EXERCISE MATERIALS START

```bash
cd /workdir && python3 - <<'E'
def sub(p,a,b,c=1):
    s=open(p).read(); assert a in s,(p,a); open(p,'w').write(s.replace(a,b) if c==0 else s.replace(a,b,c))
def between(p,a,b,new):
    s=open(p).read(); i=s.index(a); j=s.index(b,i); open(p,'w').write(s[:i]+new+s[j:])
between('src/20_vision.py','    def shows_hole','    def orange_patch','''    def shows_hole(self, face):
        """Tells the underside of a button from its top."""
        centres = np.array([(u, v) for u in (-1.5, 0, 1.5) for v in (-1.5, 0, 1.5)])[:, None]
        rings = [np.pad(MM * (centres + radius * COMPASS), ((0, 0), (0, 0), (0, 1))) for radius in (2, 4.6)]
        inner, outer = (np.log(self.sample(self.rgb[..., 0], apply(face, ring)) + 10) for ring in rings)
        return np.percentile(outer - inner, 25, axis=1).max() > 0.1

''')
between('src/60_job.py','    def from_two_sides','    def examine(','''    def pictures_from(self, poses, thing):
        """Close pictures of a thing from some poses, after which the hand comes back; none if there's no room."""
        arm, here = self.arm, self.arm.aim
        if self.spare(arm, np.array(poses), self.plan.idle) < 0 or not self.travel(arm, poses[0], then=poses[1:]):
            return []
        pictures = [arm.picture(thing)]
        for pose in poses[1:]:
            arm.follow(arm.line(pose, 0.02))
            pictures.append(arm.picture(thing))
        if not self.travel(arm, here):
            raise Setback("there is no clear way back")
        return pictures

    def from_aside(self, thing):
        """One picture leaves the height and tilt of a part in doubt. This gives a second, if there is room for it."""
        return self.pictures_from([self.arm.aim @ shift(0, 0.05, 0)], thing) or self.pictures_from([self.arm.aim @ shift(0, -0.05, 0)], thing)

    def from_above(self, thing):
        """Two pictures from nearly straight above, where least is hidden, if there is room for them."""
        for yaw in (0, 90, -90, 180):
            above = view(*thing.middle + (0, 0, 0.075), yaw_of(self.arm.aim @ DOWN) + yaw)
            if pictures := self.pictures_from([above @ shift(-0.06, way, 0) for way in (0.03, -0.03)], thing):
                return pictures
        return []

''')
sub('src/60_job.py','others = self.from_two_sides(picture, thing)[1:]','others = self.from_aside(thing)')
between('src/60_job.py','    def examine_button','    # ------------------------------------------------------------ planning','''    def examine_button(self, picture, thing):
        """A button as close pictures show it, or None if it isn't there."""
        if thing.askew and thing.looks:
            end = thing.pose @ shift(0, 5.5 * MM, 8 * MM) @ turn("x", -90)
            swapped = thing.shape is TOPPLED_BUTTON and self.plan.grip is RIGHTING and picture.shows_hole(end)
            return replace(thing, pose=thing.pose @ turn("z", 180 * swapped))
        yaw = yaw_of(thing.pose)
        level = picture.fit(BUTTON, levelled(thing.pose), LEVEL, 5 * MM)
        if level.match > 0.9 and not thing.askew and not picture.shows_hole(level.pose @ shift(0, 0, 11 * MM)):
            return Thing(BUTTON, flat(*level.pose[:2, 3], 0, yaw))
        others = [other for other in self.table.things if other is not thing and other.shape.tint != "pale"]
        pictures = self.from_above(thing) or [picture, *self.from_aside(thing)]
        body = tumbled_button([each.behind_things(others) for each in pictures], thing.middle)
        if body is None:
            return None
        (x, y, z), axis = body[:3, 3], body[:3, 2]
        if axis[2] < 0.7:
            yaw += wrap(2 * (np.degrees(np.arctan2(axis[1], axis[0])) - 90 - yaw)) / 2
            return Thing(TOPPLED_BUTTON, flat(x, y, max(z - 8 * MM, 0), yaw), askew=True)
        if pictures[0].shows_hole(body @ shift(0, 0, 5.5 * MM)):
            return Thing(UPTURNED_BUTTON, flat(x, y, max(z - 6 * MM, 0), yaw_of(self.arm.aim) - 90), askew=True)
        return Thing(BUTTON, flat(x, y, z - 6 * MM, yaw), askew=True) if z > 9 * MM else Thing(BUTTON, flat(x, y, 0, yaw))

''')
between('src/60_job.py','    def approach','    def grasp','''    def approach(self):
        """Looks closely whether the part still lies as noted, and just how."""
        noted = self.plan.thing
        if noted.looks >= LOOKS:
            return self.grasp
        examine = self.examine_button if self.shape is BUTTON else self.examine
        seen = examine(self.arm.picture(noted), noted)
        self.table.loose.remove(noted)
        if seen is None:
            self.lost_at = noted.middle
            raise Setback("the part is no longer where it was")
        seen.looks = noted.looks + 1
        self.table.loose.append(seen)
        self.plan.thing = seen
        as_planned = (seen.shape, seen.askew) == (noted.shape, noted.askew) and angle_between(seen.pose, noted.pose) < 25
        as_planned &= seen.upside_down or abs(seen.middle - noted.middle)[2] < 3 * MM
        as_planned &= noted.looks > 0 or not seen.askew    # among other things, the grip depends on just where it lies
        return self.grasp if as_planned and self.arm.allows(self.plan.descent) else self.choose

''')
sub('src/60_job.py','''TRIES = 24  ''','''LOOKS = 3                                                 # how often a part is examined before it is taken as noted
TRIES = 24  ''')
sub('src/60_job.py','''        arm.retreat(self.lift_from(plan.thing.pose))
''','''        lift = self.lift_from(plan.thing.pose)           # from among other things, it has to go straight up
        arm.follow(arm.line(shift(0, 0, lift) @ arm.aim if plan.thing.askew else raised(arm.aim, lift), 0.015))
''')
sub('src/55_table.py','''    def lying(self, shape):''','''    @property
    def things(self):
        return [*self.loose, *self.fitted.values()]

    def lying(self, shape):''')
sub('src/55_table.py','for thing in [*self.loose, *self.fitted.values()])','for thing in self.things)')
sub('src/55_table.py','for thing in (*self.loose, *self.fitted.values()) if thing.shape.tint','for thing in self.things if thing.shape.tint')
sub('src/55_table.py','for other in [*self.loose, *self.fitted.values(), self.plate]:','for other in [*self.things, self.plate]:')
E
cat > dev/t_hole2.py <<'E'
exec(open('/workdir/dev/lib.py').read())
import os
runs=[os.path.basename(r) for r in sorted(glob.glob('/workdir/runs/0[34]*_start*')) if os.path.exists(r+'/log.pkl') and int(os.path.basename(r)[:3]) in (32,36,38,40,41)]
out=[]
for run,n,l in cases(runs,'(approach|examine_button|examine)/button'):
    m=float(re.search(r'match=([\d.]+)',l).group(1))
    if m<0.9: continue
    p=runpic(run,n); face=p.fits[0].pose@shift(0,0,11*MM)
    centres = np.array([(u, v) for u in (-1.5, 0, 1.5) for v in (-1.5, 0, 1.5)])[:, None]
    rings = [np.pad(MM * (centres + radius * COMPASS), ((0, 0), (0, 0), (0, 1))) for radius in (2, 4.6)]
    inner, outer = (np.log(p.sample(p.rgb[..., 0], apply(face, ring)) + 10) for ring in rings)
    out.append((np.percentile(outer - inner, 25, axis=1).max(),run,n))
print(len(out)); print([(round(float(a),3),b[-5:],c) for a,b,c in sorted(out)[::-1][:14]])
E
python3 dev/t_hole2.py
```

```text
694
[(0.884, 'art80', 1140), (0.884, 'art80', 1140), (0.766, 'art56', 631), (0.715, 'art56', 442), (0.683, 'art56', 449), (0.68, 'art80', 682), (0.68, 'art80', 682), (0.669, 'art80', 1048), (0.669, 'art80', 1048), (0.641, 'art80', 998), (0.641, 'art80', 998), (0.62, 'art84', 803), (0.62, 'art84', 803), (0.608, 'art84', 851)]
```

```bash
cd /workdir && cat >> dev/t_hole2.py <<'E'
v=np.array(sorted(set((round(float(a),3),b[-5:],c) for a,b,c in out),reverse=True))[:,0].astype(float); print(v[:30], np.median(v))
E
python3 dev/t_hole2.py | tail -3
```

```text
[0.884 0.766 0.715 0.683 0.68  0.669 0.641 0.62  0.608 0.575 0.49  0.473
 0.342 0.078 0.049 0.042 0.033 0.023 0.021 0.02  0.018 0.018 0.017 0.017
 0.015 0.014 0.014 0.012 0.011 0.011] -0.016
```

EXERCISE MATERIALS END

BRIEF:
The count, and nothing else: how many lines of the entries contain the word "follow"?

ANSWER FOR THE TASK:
2